For simplicity of explanation, the circuits of FIGS. 4-5 are single
sided fast charging circuits, that is, they accelerate charging of
capacitor 12 for Vo<Vi up to Vo18 Vi. The double-sided circuit
of FIGS. 2-3, accelerate both charging when Vo<Vi-Vos and
discharging when Vo>Vi+Vos. Persons of skill in the art will
understand based on the description herein how to modify the
circuits of FIGS. 4-5 to provide double sided action if that is
desired.
Referring now to FIG. 4, fast charging system 50 comprises voltage
reference source 2 producing Vi, and load 4 and capacitance 12 of
value C which receive Vo, as in FIGS. 1-2. For convenience of
explanation the elements are illustrated as being contained within
boundary of integrated circuit 51, but this is not essential.
Resistor 6' and capacitance 12 form a noise attenuating RC filter
and create the intrinsic RC time constant T.sub.RC of circuit 50 in
the same way as with circuit 10 of FIG. 1 and circuit 19 of FIG.
2.
Voltage Vi appears at node 3' when source 2 is active. Source 2 may
be powered-up continuously and its output voltage applied or
disconnected from node 3 by "wake-up" or "sleep" signals applied,
for example, to a series switch (not shown). Alternatively, source
2 can be turned on and off in response to such "wake-up" or "sleep"
signals provided by other parts (not shown) of the overall system.
Either arrangement is useful and immaterial to the present
invention. It is assumed for purposes of explanation that the rise
time of Vi is negligible compared to T.sub.RC and occurs in
response to a system "wake-up" signal or equivalent.
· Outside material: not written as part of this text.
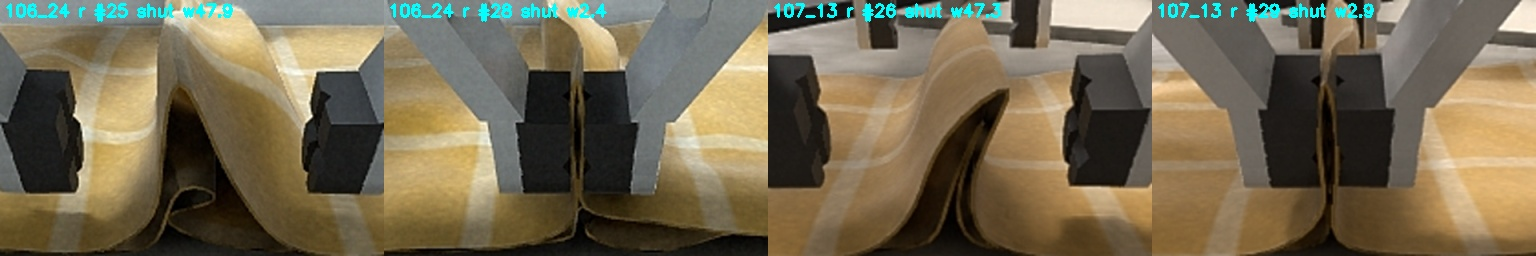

For purposes of illustration and not intended to be limiting,
source 2 is assumed to be a conventional band-gap reference voltage
source and analog load 4 is assumed to be a low-noise
analog-to-digital converter (ADC), but many other elements can be
used for source 2 and load 4. Capacitance 12 can be internal or
external to IC 51, but in many applications it is external because
of its physical size. While it is desirable that the elements shown
in circuit 51 are internal to an IC, this is not essential.
Sensor element 20' is analogous to element 20 of FIG. 2 and is
conveniently provided by resistance 6' having value R. Sensor
circuit 22' of system 50 comprises differential amplifier 52 having
inputs 521, 522 coupled, respectively to nodes 8, 3' of sense
element 20'. Output 523 of sensor circuit 22' is coupled to input
541 of charger circuit 24' and input 561 of buffer circuit 63.
Amplifier 52 is preferably an op-amp with very low or zero off-set
voltage. The off-set voltage should be as small as can reasonably
be obtained, e.g., desirably less than or equal to 10 millivolts,
conveniently less than or equal to 5 millivolts and preferably less
than about 1 millivolt. Unlike the arrangement of system 19, it is
not necessary to provide a predetermined off-set voltage and the
off-set voltage of amplifier 52 can be made zero. Off-set
compensation arrangements are well known in the art. Amplifier 52
has further control input 524 whose function is discussed in
connection with latch 58.
Output 523 of amplifier 52 is coupled to control input 541 of first
variable current source 54, e.g., a transistor. In this example,
transistor 54 is a P-type MOSFET but other transistor types can
also be used taking into account the relative polarities needed
therewith. First power terminal 542 of first current source 54 is
coupled to DC power rail or connection 53. Second power terminal
543 of current source 54 is coupled via node 55 to input connection
7 of capacitor 12. Node 55 is also coupled to node 8, node 57 and
input terminal 5 of load 4.
Output 523 of amplifier 52 is also coupled to control input 561 of
second variable current source 56, e.g., a transistor. In this
example, transistor 56 is a P-type MOSFET but other transistor
types can also be used taking into account the relative polarities
needed therewith. First power terminal 562 of second current source
56 is coupled to DC power rail or connection 53, e.g., VDD or VCC.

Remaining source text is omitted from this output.